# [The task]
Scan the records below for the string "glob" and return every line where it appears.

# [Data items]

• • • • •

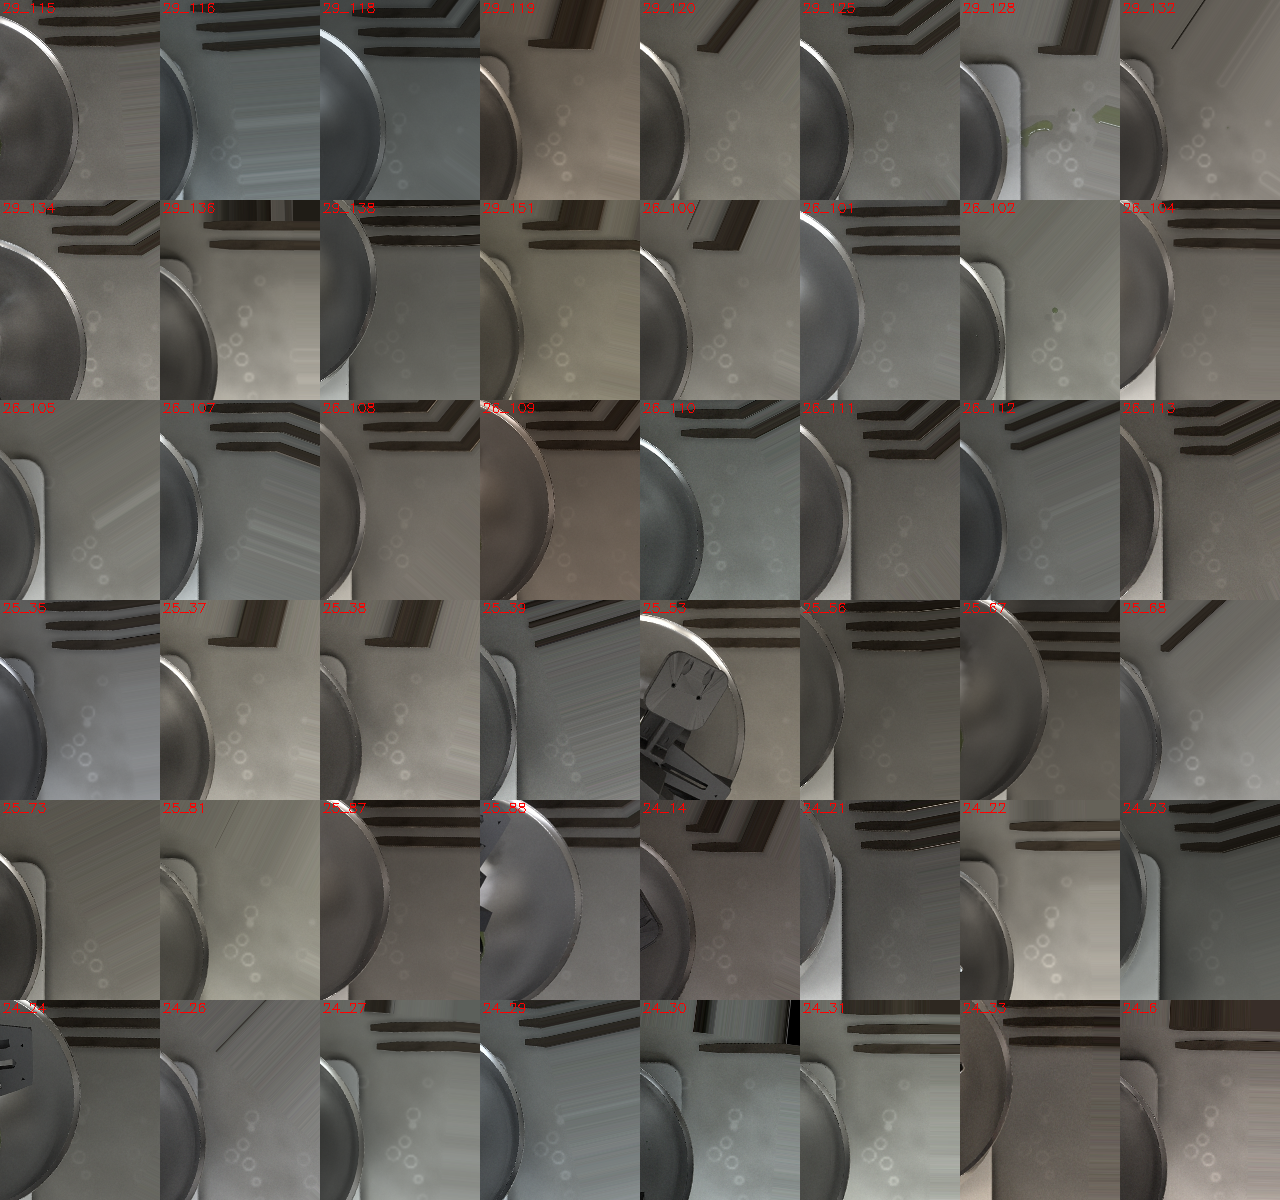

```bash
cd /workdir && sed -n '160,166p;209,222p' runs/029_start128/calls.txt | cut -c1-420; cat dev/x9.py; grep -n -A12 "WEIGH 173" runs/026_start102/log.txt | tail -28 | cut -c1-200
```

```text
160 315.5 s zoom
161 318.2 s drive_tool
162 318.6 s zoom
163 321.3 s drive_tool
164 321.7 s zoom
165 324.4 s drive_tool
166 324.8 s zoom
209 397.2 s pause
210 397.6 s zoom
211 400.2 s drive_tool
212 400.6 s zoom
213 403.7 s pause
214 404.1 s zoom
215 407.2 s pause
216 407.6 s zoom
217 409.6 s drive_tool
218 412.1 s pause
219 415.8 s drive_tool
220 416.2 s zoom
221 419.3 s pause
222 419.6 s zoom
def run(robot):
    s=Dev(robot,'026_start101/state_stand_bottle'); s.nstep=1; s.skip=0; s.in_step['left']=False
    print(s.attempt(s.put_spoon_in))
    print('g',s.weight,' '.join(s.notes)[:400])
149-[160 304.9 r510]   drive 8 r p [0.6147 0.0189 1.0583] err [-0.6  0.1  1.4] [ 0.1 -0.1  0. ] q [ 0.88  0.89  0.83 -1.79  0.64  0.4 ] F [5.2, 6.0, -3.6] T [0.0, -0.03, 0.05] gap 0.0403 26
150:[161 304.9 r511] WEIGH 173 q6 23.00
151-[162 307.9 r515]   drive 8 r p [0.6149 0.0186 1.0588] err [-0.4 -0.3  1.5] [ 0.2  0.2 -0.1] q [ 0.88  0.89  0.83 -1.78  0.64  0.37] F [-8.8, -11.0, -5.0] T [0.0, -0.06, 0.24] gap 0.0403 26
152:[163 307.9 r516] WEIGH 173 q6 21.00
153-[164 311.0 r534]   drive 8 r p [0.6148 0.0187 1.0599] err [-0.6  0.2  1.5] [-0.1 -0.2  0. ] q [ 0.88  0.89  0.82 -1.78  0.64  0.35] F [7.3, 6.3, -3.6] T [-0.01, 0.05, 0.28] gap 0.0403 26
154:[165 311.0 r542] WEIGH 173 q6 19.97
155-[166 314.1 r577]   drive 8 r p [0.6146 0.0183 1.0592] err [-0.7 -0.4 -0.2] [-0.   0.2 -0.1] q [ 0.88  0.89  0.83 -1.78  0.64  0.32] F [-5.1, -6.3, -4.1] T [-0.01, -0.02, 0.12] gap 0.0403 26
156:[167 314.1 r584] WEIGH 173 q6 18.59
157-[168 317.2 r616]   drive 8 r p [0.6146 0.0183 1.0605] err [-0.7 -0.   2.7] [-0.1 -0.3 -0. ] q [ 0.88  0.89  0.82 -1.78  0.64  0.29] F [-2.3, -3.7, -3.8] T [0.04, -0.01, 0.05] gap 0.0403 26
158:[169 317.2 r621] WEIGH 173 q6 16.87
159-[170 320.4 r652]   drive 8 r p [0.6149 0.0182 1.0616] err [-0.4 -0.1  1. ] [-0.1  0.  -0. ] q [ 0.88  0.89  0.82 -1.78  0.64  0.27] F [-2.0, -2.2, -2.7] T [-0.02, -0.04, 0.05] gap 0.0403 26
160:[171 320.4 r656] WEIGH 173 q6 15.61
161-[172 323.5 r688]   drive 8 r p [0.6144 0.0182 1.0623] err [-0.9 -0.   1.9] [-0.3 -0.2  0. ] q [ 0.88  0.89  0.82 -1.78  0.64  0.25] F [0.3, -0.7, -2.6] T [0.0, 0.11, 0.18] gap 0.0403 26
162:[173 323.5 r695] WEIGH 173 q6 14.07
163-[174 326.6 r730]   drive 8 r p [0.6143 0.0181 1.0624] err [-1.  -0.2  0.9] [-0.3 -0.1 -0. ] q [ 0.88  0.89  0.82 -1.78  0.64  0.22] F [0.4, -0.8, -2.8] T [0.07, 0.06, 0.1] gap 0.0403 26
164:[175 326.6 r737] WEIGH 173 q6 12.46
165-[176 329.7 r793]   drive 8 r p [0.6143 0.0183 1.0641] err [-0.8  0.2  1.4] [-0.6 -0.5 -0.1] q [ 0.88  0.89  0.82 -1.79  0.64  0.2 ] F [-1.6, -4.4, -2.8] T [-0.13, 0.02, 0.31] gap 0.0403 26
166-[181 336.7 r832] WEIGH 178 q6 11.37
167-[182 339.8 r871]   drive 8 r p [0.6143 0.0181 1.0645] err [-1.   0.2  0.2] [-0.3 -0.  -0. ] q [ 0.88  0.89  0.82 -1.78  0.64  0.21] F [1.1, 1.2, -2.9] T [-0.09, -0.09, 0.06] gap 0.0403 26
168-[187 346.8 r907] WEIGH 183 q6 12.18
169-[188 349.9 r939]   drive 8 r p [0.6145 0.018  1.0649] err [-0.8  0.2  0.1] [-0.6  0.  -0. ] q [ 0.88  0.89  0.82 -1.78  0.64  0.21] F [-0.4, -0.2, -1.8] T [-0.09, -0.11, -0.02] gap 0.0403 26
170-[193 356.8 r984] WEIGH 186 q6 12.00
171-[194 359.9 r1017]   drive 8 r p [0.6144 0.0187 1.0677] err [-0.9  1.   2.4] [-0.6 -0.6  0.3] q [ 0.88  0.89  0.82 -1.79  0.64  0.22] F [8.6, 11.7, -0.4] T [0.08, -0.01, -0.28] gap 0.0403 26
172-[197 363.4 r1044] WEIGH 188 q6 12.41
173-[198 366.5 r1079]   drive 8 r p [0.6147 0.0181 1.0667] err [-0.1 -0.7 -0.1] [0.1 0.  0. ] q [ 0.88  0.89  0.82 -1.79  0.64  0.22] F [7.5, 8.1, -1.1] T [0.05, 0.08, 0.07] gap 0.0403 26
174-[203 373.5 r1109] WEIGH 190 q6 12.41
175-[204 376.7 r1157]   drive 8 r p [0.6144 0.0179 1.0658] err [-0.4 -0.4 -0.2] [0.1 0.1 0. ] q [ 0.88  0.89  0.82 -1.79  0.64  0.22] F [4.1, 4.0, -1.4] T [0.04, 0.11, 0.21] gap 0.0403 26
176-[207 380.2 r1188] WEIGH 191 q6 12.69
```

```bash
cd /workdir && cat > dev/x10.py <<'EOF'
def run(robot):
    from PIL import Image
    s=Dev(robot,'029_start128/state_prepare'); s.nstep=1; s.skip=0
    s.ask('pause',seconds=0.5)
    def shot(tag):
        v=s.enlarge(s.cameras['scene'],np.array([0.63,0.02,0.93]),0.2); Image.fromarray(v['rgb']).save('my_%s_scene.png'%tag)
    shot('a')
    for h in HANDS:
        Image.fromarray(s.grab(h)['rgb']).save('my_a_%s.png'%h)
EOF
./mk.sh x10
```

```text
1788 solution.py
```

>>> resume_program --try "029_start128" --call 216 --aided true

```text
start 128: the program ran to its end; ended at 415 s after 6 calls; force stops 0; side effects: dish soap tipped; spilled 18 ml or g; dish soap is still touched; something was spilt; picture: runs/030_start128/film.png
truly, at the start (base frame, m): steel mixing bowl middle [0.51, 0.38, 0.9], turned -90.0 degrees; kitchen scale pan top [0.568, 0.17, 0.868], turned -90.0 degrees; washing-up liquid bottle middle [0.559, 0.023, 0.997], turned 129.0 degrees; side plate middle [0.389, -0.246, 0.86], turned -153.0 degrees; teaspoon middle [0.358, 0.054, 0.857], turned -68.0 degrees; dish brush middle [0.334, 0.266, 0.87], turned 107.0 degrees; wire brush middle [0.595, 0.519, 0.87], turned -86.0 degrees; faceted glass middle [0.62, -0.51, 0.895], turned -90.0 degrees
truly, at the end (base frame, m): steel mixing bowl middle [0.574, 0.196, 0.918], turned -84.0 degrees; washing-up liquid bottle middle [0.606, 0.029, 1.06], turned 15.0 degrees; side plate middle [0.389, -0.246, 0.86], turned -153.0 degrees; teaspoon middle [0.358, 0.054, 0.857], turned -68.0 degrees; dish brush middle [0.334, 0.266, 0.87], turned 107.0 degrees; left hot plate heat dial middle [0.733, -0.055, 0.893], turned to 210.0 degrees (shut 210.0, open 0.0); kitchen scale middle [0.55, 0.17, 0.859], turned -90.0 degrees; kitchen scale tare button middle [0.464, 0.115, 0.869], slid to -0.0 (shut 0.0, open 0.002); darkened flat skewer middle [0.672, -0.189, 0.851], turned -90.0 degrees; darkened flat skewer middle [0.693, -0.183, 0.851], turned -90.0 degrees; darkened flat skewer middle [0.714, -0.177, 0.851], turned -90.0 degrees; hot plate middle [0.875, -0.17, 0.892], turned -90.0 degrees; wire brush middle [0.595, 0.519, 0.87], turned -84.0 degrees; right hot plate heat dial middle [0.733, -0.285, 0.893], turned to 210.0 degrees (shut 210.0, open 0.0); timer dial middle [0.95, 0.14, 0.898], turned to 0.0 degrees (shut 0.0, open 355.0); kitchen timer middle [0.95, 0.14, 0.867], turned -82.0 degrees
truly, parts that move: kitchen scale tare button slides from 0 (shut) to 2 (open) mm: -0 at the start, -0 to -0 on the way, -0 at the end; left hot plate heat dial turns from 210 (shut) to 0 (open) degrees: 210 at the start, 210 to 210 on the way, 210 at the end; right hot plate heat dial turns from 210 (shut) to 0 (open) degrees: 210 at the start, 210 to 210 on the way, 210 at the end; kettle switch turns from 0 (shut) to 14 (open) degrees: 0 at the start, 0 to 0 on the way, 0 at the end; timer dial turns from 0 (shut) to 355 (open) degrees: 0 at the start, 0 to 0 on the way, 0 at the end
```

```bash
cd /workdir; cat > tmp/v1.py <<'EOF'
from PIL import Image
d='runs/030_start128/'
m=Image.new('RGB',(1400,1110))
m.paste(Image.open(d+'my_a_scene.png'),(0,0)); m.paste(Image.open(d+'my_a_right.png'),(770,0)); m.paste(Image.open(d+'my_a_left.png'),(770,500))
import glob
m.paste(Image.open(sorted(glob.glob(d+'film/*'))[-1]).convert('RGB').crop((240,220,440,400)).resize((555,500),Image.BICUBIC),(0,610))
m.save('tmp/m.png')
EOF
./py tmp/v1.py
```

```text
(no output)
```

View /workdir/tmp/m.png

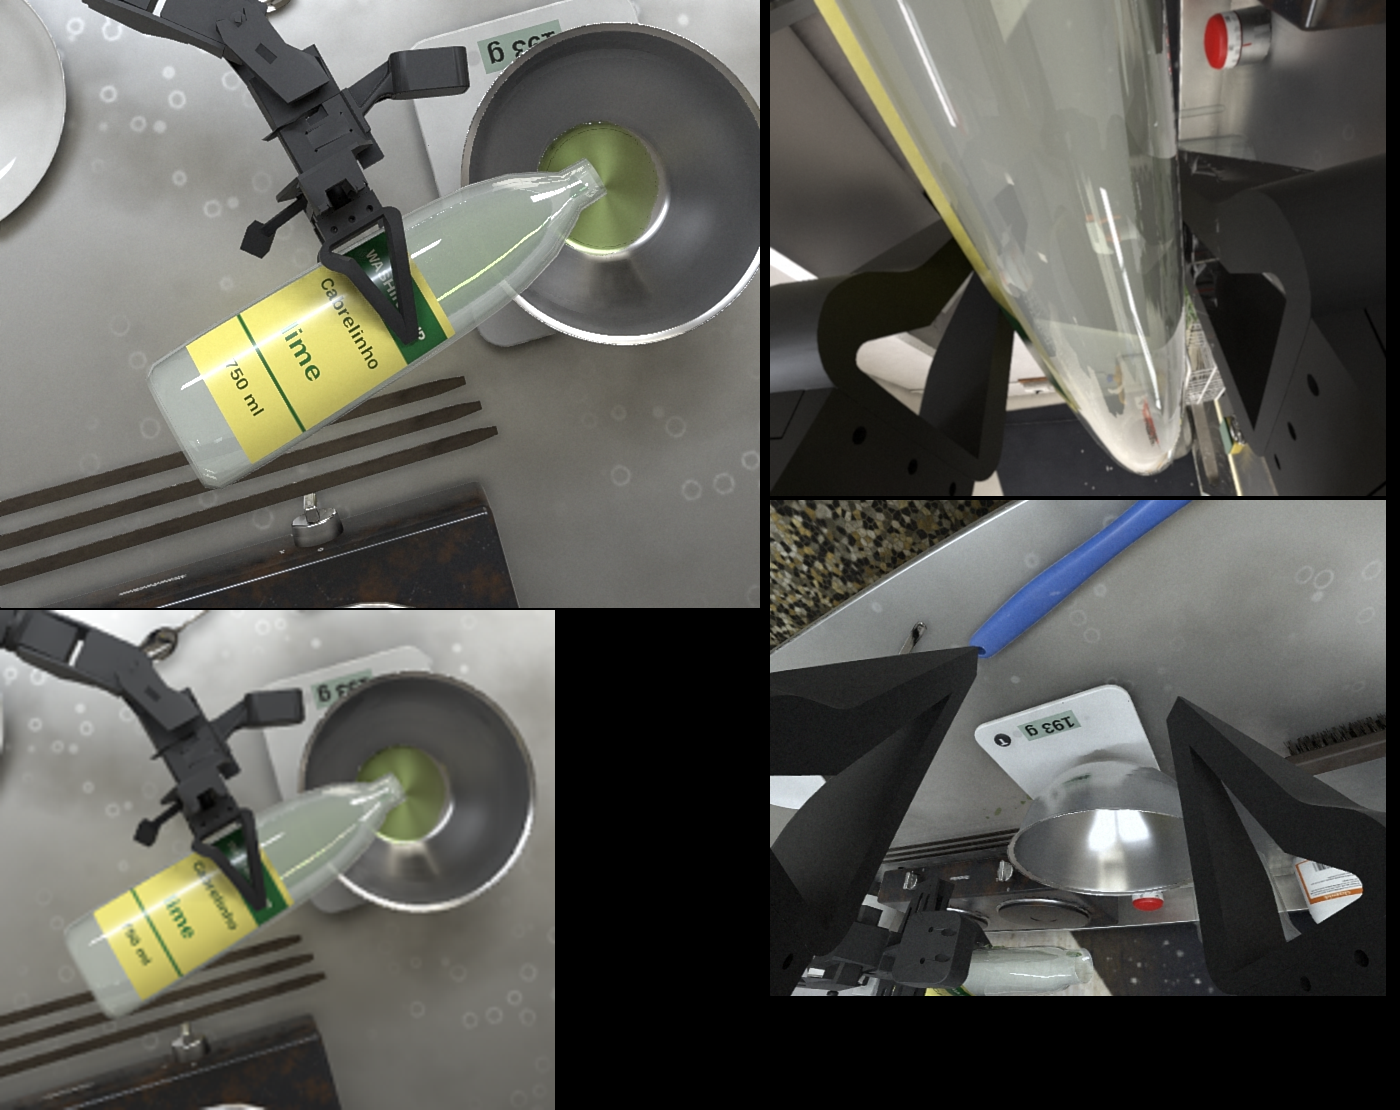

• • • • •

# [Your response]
import glob
m.paste(Image.open(sorted(glob.glob(d+'film/*'))[-1]).convert('RGB').crop((240,220,440,400)).resize((555,500),Image.BICUBIC),(0,610))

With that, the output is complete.